Super Ideal Cut Collection Quality Diamonds

The Venn Diagram below tells the story of what it takes to make A CUT ABOVE® Collection Series diamonds. These diamonds do not happen by accident. It takes the very finest rough that comes out of the Earth, the most skilled craftsmen using state-of-the- art tools and technology, and a philosophy of intention to make the most beautiful diamond possible despite the weight loss incurred. It’s that small “sweet spot” in the middle where all these required elements intersect.
Whiteflash Venn Diagram
In fact, a huge commitment must be made by any manufacturer willing and able to cut diamonds to this level of precision. They devote more time, commit their finest craftsmen, utilize their most sophisticated tools, and sacrifice finished carat weight in order to produce the ultimate diamond quality. In order for a diamond to carry the A CUT ABOVE® brand it must first be graded AGS Ideal, and then pass all additional qualifications and specifications by the Whiteflash review team including advanced light performance imaging.

Diamond Cutting for Beauty – The Economic Commitment

When you look at the economics of producing super ideal cut diamonds from collection quality rough you see the enormous financial commitment a manufacturer must make. First we’ll take a look at some baseline wholesale price differences that will illustrate the premium that rarity entails. As noted above, the difference between a colorless IF/VVS and a G VS1 is not visually apparent to most observers. Those with very high color acuity may under certain lighting conditions be able to detect a very slight difference, but for most observers they are equivalent from a visual perspective, provided cut quality is the same. But an E VVS1 in a 1.00 carat size will cost approximately 30% more on today’s market than a G VS1. You will pay a premium of approximately $2500 for the E VVS1, even though both stones essentially look the same. This is almost entirely a rarity premium.
Now, if you throw D IF into the mix the differences are even more dramatic. The cost of D IF compared to E VVS1 (one grade in color and clarity) is another 30% higher. You will pay over $4,000 more today for the 1ct D IF even though the diamonds are essentially impossible to differentiate except by experienced graders working in a laboratory environment.
And you will pay double for the 1 carat D IF over the G VS1 – about $7,000 for visual appearance that very few can see in real world viewing environments! For most shoppers, especially those working on a budget, a premium this large for theoretical quality makes little sense.
From an exclusivity standpoint it is worth noting that this same survey of GIA Triple Ex diamonds on the international database showed over 1,000 G VS1s, only 330 E VVS1 and only 188 D Fl and D IF diamonds combined.

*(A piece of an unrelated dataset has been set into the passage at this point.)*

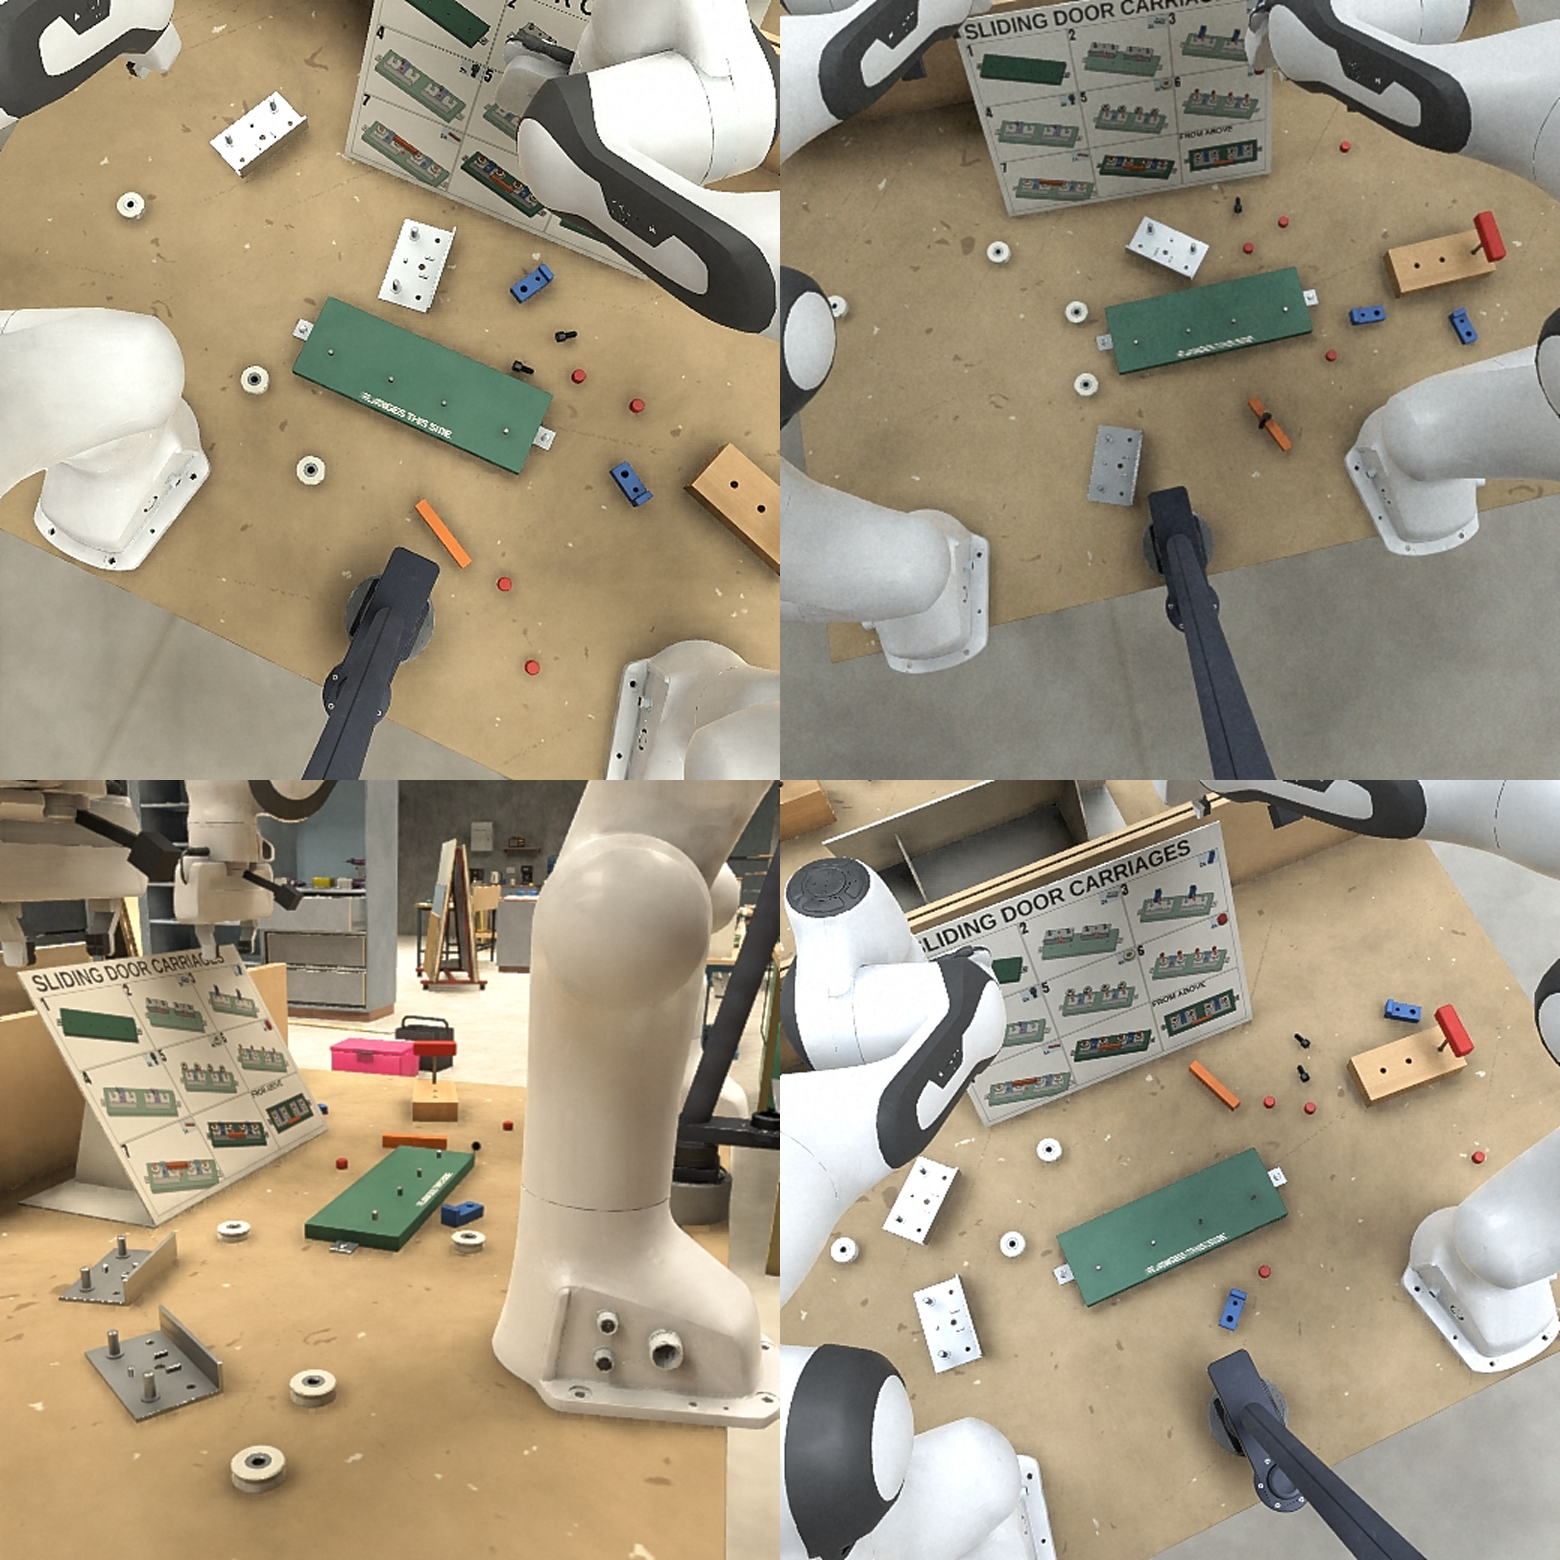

As rarity increases, availability (supply) decreases. These numbers reflect stones cut to the relatively broad and forgiving GIA Triple Ex cut standard.
Now let’s look at D IF diamonds and see what happens when elite cut quality is factored in. As mentioned, making an Ideal cut entails greater loss from the original rough. If we assume a 10% loss in yield, the difference between a 1.00 carat and a 0.90ct is a whopping 30% in wholesale value! Today, the 1.00 carat DIF has a wholesale value of $5,000 more than the 0.90 carat. This is the loss of market value that the manufacturer has to be willing to take in order to justify the yield loss to make a superideal.

Super Ideal Cut Collection Diamonds – A Market Rarity

The fact is that superideal cut diamonds are generally not present in the global databases that most websites and brick and mortar jewelers draw on for their virtual inventory. Only a few manufacturers in the world cut precision diamonds that can be considered super ideal. And they don’t do that with the virtual sellers in mind. They cut specifically for merchants who specialize in providing elite cut quality. In a real sense, if it were not for retailers such as Whiteflash who are committed enough to buy this production for their in-house inventory, and with the proven ability to serve the kind of clients who are knowledgeable enough to care deeply about cut quality, these diamonds would not even exist for the world to appreciate!